で、1993年に話題になってアルバムリリース。速攻で買って聞いたさ、もちろん。滅茶苦茶かっちょえぇ~。で、その時多分毎日2~3回くらいはず~っと聞いてた。まず最初に曲として楽しんで、次にギタープレイを楽しんでその後曲の作り方とか組み立て方とか聞いて、そのうち音の使い方とかリズムとメロディの組み合わせ方とか聞いて…なんて何度でも楽しんだ。やっぱ尊敬するジミー・ペイジのやることだから全てをほじくり出したくて、そういうぶっ壊した聴き方してたな。

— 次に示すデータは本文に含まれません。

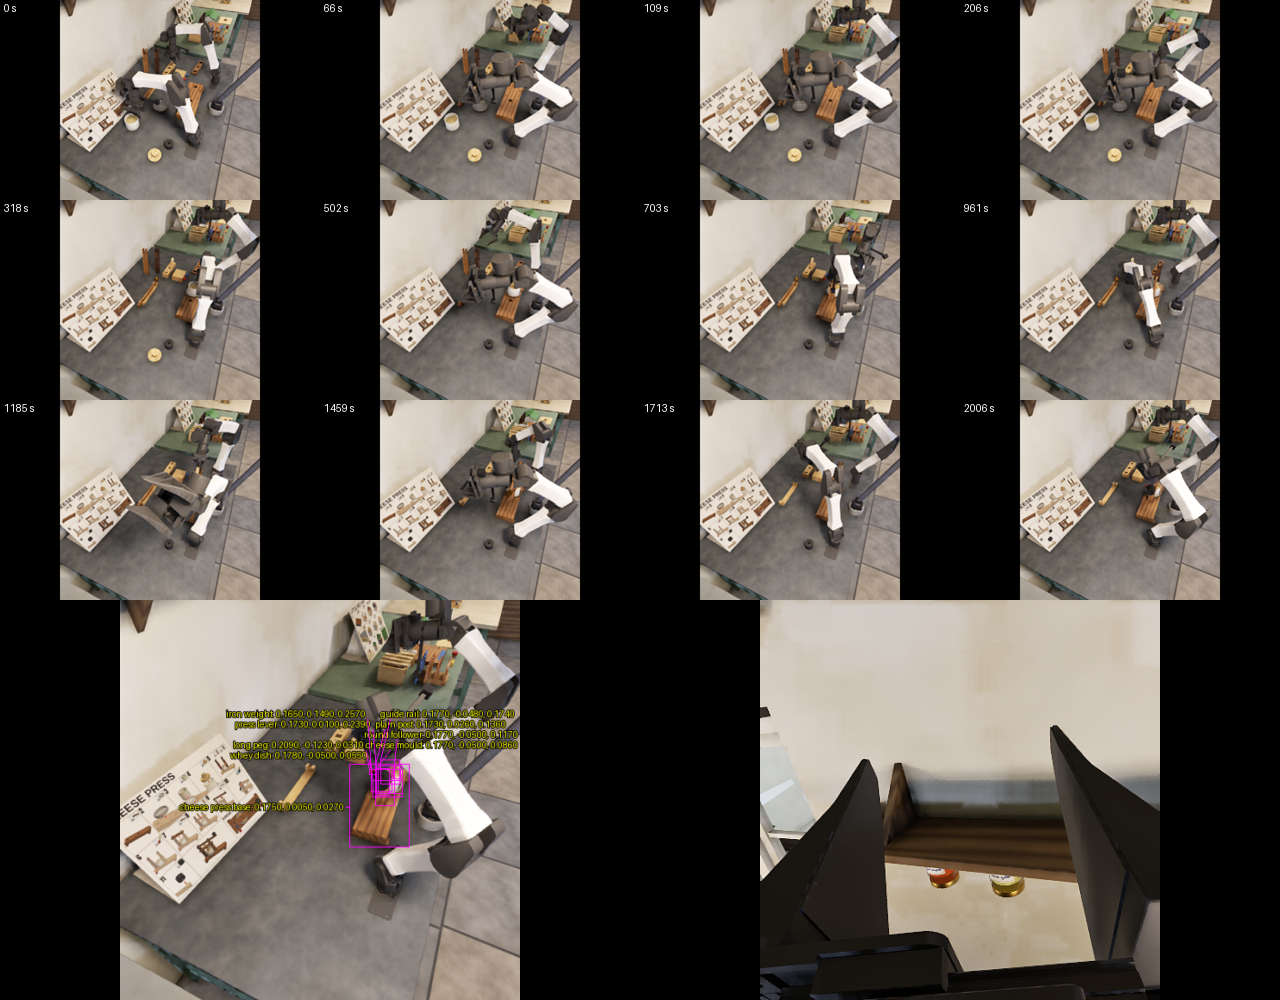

カヴァデールの歌ってのはあんまり気にしてなくてね、途中で、うん、悪くないし、ハイトーンボーカルじゃないんだなぁ、なかなか面白いじゃん、ってくらい。ジャケットのセンスも良いし、さすがジミー・ペイジだ、と。
初っ端「Shake My Tree」のイントロからして正にジミー・ペイジここにあり、っていうリフが炸裂でかっこいいよ。リズムの入り方もペイジ風だし、ひとつずつのフレーズが全てペイジ風でやっぱり独特のものを持っててかっこいいなぁ、と。カヴァデールもこういう歌い方初めてだろうな。ホンモノを知ったってトコじゃない?続く「Waiting On You」ももうちょっとリズム隊が重ければかっこいいんだけど、無理は言わないで聞くとやっぱりZep風の作風で地味ながらもらしさ全開で面白い。まぁ、ちょっとカヴァデールのポップなメロディが気にはなるんだけどさ(笑)。で、「Take Me For A Little While」は静かめな曲で、アルペジオから始まるんだけど、ちょっと変わった音使いしてるトコがペイジらしい。うん。これもやっぱカヴァデールのメロディがなぁ、いや、かなり良いメロディなんだけど、う~ん、やっぱプラントの歌をイメージしちゃうからダメなんだな、これはわがままだから、認めなければ(笑)。そしてジミー・ペイジのギターソロがこれまたかなり熱の入ったものでドラマティックに曲を盛り立てているよね、そこからまた静かなアルペジオに戻るってのが英国的な展開で美しい。新たな領域に入った楽曲のひとつじゃないかなぁと勝手に思ってるんだよね。ジミー・ペイジのキャリアの中でこういう曲ってあんまりないからさ。あ、ソロアルバムに一曲入ってるかな。そんでもって、大好きな「Pride And Joy」。シングルカットされたプロモーションビデオもかっこよくってさ、オベイションを持ってのユニット構成でよかったな。イントロのアコギ掻き鳴らしからリフが入ってくるあたりなんてさすがジミー・ペイジ、って感じで待ってましたって言いたくなるもん。リズムと構成が面白いんだよな、こういうのがペイジなんだよな、うん。いいよね、これ。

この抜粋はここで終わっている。